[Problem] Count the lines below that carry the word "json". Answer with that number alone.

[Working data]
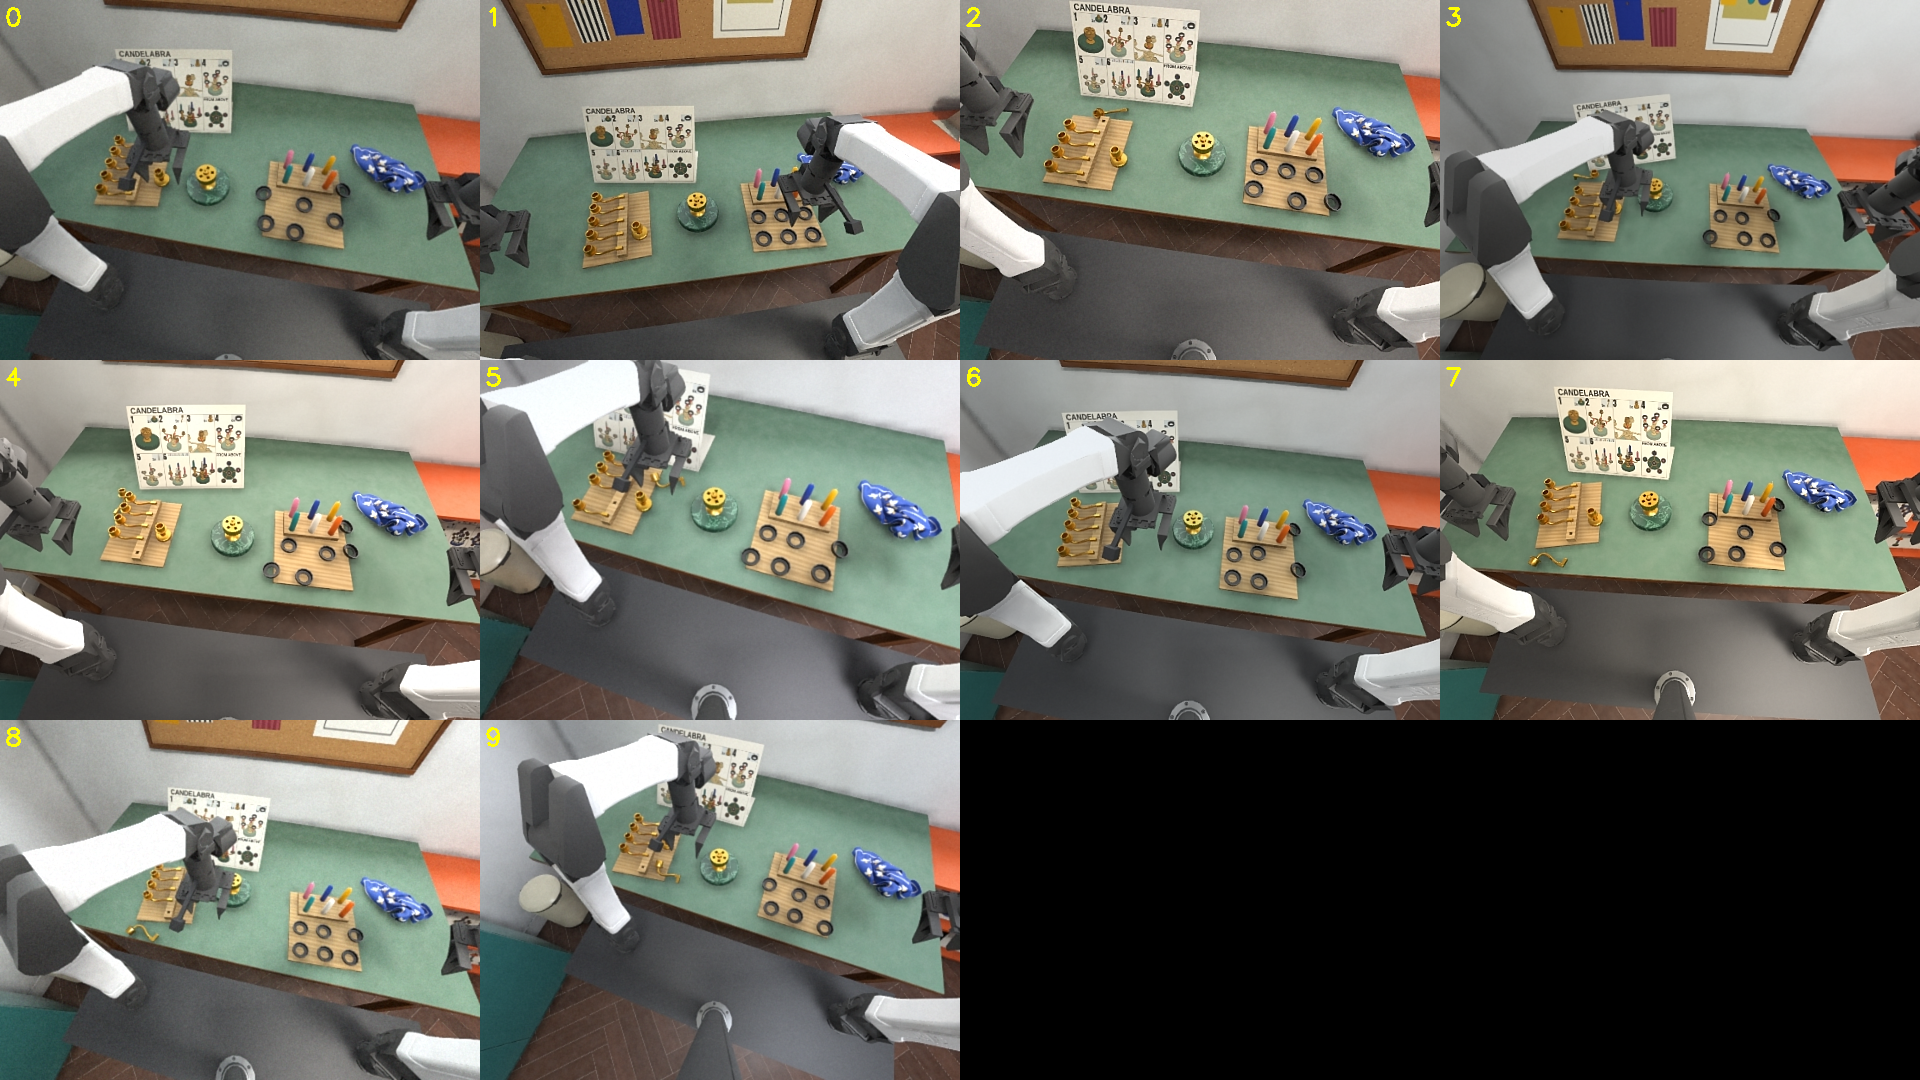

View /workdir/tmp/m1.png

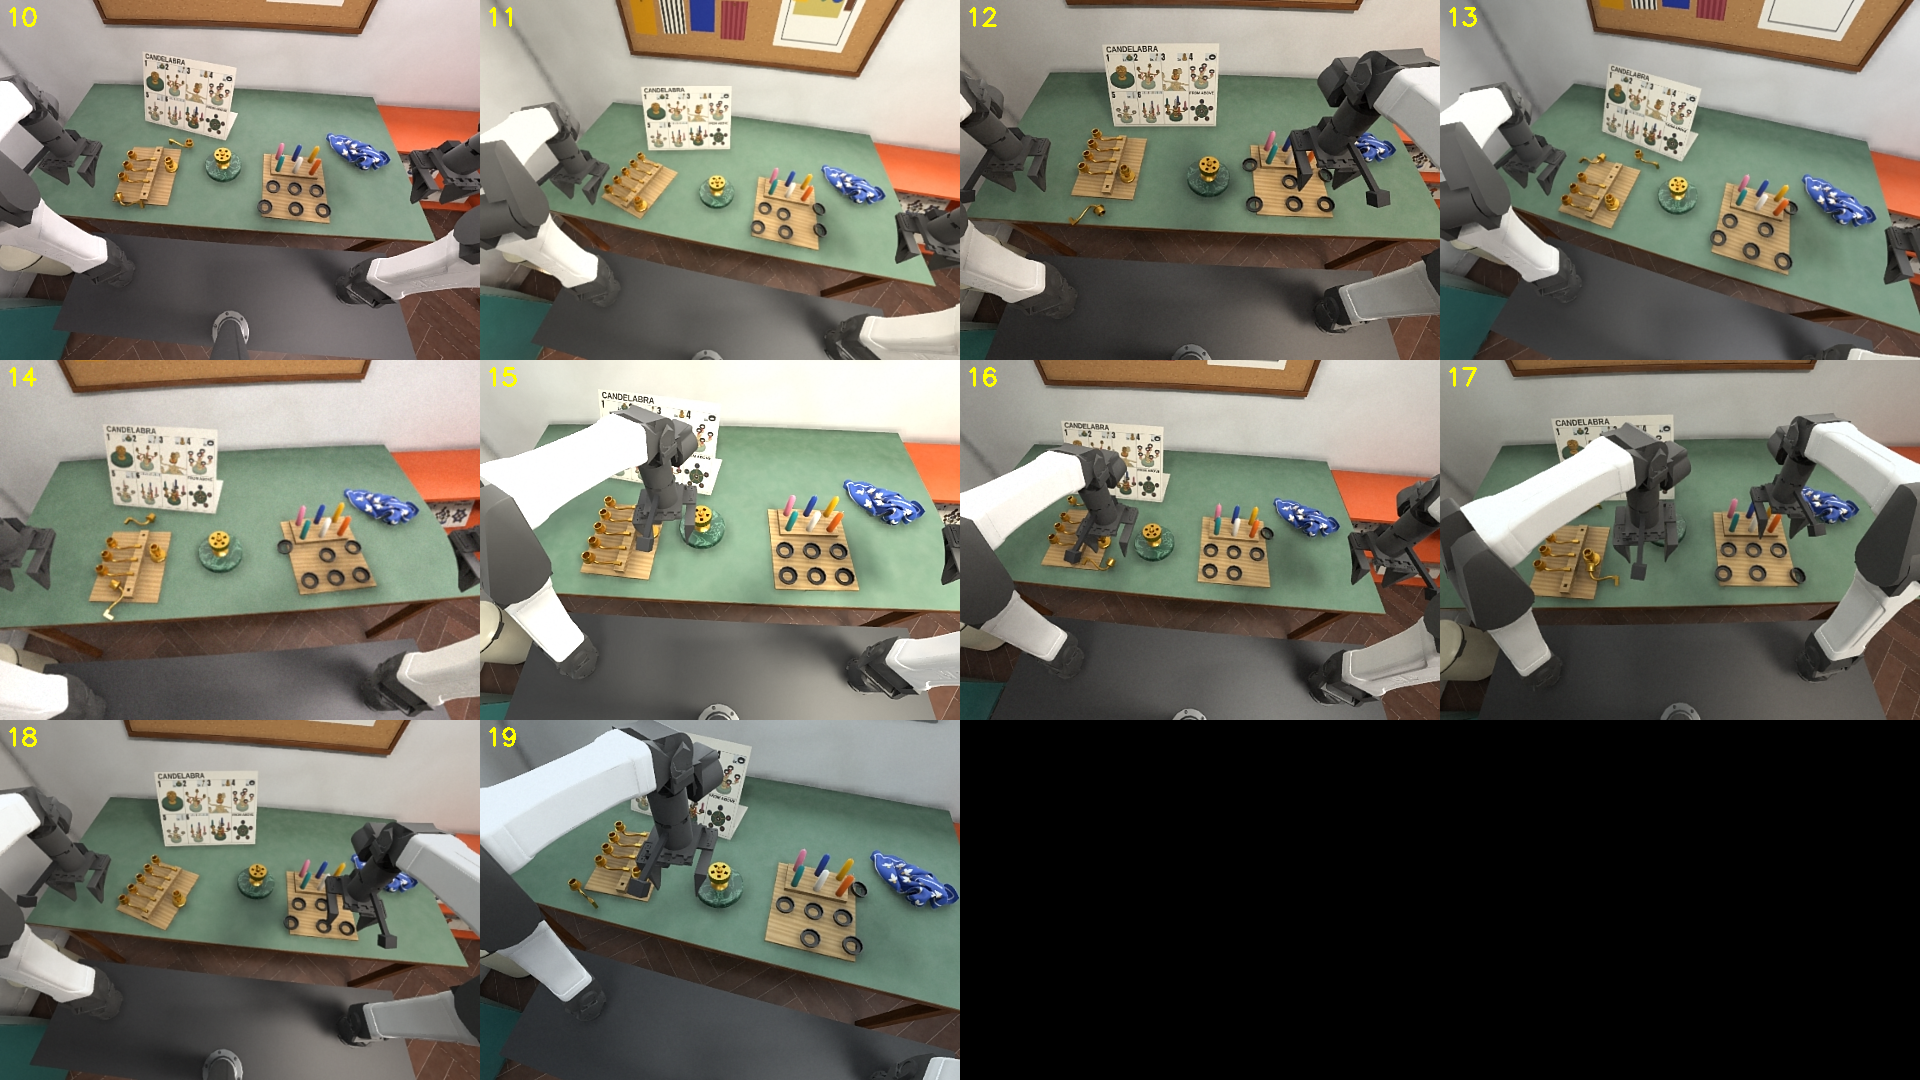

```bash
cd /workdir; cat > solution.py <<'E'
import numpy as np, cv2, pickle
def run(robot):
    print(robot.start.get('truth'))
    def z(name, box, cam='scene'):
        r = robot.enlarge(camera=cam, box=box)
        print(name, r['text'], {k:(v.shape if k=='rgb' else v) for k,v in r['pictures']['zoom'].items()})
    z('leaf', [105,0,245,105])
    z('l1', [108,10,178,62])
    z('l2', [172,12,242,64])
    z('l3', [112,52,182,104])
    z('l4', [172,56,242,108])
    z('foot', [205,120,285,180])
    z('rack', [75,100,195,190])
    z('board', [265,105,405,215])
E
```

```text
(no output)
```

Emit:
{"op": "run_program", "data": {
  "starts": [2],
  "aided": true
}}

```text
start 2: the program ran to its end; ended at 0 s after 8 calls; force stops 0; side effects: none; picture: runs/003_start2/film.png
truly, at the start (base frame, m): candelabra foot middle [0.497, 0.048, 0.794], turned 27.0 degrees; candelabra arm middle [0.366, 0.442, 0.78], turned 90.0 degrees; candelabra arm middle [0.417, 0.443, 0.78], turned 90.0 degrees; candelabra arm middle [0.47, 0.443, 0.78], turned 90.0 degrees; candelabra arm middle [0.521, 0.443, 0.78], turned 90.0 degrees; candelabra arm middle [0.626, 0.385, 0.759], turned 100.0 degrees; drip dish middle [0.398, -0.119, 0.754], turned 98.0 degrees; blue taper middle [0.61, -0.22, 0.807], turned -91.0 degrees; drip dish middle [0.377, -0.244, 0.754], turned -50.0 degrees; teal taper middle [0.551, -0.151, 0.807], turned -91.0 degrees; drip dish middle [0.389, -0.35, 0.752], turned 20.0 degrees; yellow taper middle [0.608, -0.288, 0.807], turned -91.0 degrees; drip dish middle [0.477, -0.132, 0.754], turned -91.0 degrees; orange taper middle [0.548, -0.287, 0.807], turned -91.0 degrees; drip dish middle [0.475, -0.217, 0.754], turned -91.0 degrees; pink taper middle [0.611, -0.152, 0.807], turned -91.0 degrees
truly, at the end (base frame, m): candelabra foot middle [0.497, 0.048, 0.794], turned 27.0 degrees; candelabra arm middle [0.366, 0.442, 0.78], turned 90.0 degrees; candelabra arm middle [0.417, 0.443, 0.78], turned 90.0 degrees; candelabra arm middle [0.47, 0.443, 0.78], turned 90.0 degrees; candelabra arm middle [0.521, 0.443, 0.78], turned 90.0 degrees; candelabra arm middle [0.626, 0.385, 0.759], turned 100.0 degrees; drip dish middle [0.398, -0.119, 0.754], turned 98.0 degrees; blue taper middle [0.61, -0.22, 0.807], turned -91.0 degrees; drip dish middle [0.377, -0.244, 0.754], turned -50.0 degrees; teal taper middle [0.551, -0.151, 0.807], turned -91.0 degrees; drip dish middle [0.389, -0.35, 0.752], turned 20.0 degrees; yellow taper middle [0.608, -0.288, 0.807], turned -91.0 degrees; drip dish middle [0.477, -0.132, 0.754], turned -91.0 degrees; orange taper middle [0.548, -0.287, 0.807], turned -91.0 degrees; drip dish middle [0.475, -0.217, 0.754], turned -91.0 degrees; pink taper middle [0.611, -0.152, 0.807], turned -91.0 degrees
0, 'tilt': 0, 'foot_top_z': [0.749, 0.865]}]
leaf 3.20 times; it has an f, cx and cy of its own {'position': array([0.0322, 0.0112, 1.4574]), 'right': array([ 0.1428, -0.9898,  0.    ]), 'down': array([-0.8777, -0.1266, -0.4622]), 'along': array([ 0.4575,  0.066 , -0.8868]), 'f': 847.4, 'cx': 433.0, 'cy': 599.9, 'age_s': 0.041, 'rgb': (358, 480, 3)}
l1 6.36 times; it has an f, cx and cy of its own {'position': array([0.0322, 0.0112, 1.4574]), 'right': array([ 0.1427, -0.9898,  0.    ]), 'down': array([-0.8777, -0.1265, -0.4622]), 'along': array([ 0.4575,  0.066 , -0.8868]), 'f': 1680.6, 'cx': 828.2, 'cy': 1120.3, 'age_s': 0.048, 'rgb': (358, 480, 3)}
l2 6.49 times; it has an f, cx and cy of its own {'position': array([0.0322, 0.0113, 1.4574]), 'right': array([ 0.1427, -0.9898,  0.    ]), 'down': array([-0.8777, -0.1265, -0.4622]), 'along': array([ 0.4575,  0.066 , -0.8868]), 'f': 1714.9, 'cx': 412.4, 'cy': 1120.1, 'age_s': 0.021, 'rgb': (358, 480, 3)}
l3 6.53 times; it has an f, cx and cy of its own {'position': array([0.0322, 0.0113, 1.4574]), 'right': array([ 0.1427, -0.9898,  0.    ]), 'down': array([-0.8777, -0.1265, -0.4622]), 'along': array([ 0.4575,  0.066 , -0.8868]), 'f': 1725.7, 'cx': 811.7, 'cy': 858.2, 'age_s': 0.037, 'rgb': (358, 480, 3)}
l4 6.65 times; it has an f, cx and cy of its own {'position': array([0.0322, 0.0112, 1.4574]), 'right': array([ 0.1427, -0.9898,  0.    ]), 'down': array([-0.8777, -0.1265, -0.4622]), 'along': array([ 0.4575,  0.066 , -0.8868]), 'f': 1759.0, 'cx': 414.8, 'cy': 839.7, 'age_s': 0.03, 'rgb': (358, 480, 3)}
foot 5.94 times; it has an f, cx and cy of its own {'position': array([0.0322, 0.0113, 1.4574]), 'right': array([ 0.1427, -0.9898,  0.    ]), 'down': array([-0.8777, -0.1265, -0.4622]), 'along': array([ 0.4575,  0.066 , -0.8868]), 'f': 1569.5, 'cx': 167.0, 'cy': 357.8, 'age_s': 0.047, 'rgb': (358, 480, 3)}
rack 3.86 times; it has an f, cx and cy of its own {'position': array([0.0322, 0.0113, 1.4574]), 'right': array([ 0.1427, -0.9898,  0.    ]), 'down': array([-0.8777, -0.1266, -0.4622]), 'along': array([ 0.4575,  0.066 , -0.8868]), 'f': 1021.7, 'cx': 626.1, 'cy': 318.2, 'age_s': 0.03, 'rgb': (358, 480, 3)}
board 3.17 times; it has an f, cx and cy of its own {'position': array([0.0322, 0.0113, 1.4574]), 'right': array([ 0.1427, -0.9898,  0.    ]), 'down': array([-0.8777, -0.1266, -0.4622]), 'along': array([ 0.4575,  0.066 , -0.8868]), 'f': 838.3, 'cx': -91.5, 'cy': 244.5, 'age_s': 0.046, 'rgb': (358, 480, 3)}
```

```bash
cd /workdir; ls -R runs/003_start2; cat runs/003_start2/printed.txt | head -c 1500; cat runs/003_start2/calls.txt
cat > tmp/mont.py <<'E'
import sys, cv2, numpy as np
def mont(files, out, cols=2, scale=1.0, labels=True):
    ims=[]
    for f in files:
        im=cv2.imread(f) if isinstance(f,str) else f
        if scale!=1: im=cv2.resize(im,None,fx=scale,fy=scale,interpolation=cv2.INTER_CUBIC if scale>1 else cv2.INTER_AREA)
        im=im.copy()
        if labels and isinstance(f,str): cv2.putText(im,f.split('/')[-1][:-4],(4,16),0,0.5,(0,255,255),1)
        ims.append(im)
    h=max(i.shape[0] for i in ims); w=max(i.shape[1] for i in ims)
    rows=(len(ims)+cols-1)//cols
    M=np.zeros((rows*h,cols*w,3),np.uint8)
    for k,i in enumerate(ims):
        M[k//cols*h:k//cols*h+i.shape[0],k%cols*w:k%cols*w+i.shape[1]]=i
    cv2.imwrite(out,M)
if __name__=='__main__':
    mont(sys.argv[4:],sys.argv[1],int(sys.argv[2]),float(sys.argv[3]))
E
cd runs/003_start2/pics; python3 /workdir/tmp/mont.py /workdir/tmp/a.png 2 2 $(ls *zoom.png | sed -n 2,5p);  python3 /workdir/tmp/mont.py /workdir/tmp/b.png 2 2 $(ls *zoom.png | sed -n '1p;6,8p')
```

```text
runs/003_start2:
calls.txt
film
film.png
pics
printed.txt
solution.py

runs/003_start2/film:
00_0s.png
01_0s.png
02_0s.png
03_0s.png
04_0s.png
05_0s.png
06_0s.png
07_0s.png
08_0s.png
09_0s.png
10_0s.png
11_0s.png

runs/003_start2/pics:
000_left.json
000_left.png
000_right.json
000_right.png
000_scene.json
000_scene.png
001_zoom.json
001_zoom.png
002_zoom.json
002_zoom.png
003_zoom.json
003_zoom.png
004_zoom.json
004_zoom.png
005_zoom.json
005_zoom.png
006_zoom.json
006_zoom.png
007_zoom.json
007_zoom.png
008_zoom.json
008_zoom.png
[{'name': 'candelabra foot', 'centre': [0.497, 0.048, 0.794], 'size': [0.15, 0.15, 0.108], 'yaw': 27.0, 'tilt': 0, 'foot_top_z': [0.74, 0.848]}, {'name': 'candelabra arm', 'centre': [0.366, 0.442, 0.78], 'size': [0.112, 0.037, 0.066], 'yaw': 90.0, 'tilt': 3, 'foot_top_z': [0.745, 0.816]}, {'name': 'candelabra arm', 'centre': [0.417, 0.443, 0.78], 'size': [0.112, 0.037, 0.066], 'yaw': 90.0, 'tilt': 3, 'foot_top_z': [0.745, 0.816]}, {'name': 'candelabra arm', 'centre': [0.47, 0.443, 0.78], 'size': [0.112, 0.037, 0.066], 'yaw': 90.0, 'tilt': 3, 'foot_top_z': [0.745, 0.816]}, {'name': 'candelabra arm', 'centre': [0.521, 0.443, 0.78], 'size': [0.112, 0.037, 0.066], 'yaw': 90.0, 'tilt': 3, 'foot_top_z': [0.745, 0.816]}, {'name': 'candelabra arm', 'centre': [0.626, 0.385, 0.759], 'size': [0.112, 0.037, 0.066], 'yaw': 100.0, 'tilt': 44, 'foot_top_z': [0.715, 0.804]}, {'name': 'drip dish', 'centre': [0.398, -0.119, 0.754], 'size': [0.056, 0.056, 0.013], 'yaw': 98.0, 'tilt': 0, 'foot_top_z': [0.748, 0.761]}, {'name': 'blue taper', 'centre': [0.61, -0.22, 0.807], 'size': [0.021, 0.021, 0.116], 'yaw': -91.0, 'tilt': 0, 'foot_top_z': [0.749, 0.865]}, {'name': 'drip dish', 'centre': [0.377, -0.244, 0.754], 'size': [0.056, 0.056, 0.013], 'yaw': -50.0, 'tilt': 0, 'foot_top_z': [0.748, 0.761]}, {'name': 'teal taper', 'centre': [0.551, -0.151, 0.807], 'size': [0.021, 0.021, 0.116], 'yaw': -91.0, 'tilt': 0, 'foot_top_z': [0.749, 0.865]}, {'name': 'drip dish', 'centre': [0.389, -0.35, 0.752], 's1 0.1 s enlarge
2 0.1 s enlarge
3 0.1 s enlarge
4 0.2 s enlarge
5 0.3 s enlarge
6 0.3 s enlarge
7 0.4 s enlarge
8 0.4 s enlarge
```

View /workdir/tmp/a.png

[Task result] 11